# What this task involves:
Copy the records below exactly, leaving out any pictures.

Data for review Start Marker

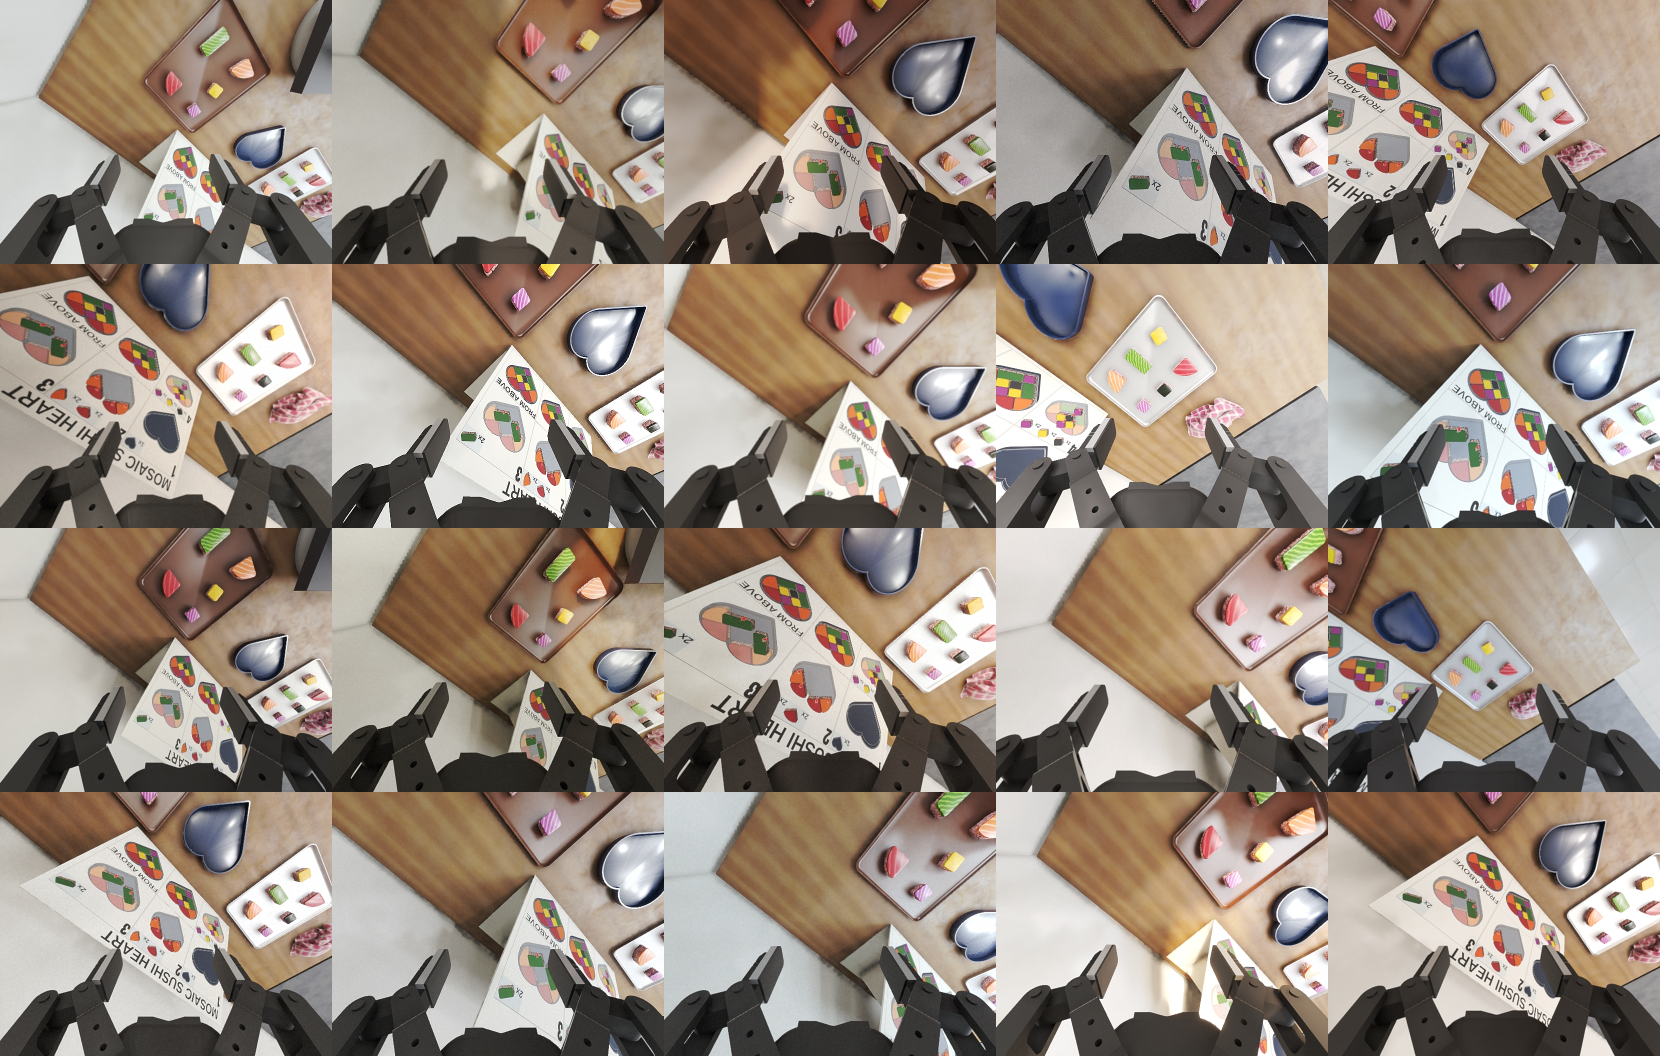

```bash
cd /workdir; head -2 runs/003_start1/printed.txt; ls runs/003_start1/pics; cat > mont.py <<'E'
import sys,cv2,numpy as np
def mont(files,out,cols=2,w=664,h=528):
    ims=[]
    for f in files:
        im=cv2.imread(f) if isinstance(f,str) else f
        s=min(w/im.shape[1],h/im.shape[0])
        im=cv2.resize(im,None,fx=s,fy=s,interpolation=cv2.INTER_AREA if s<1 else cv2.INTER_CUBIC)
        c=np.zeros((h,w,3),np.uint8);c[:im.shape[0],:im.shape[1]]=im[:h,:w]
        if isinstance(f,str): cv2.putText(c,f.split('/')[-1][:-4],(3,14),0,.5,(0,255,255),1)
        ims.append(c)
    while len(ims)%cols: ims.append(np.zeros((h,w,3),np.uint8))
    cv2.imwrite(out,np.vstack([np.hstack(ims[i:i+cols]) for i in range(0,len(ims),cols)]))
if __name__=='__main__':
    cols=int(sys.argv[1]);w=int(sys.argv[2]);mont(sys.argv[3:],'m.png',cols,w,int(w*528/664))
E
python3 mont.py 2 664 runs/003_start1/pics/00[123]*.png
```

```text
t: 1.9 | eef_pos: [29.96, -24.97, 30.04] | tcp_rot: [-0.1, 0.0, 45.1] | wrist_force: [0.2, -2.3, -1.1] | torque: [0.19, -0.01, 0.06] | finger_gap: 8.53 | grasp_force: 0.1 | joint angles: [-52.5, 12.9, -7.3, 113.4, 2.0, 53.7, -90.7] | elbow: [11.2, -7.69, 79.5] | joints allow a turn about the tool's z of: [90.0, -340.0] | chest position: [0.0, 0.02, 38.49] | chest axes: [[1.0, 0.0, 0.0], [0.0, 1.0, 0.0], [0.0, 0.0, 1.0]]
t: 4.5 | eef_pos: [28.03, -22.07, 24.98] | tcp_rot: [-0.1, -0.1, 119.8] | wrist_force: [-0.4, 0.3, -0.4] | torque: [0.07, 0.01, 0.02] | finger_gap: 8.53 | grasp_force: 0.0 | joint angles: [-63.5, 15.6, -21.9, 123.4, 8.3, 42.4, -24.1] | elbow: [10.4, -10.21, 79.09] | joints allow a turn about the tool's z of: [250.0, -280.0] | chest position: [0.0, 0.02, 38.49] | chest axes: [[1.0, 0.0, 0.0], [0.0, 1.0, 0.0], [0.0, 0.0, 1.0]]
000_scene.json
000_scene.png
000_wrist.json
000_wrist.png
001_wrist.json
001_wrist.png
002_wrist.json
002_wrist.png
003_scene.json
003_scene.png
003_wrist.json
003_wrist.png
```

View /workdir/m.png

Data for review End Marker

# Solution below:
```bash
cd /workdir; head -2 runs/003_start1/printed.txt; ls runs/003_start1/pics; cat > mont.py <<'E'
import sys,cv2,numpy as np
def mont(files,out,cols=2,w=664,h=528):
    ims=[]
    for f in files:
        im=cv2.imread(f) if isinstance(f,str) else f
        s=min(w/im.shape[1],h/im.shape[0])
        im=cv2.resize(im,None,fx=s,fy=s,interpolation=cv2.INTER_AREA if s<1 else cv2.INTER_CUBIC)
        c=np.zeros((h,w,3),np.uint8);c[:im.shape[0],:im.shape[1]]=im[:h,:w]
        if isinstance(f,str): cv2.putText(c,f.split('/')[-1][:-4],(3,14),0,.5,(0,255,255),1)
        ims.append(c)
    while len(ims)%cols: ims.append(np.zeros((h,w,3),np.uint8))
    cv2.imwrite(out,np.vstack([np.hstack(ims[i:i+cols]) for i in range(0,len(ims),cols)]))
if __name__=='__main__':
    cols=int(sys.argv[1]);w=int(sys.argv[2]);mont(sys.argv[3:],'m.png',cols,w,int(w*528/664))
E
python3 mont.py 2 664 runs/003_start1/pics/00[123]*.png
```

```text
t: 1.9 | eef_pos: [29.96, -24.97, 30.04] | tcp_rot: [-0.1, 0.0, 45.1] | wrist_force: [0.2, -2.3, -1.1] | torque: [0.19, -0.01, 0.06] | finger_gap: 8.53 | grasp_force: 0.1 | joint angles: [-52.5, 12.9, -7.3, 113.4, 2.0, 53.7, -90.7] | elbow: [11.2, -7.69, 79.5] | joints allow a turn about the tool's z of: [90.0, -340.0] | chest position: [0.0, 0.02, 38.49] | chest axes: [[1.0, 0.0, 0.0], [0.0, 1.0, 0.0], [0.0, 0.0, 1.0]]
t: 4.5 | eef_pos: [28.03, -22.07, 24.98] | tcp_rot: [-0.1, -0.1, 119.8] | wrist_force: [-0.4, 0.3, -0.4] | torque: [0.07, 0.01, 0.02] | finger_gap: 8.53 | grasp_force: 0.0 | joint angles: [-63.5, 15.6, -21.9, 123.4, 8.3, 42.4, -24.1] | elbow: [10.4, -10.21, 79.09] | joints allow a turn about the tool's z of: [250.0, -280.0] | chest position: [0.0, 0.02, 38.49] | chest axes: [[1.0, 0.0, 0.0], [0.0, 1.0, 0.0], [0.0, 0.0, 1.0]]
000_scene.json
000_scene.png
000_wrist.json
000_wrist.png
001_wrist.json
001_wrist.png
002_wrist.json
002_wrist.png
003_scene.json
003_scene.png
003_wrist.json
003_wrist.png
```

View /workdir/m.png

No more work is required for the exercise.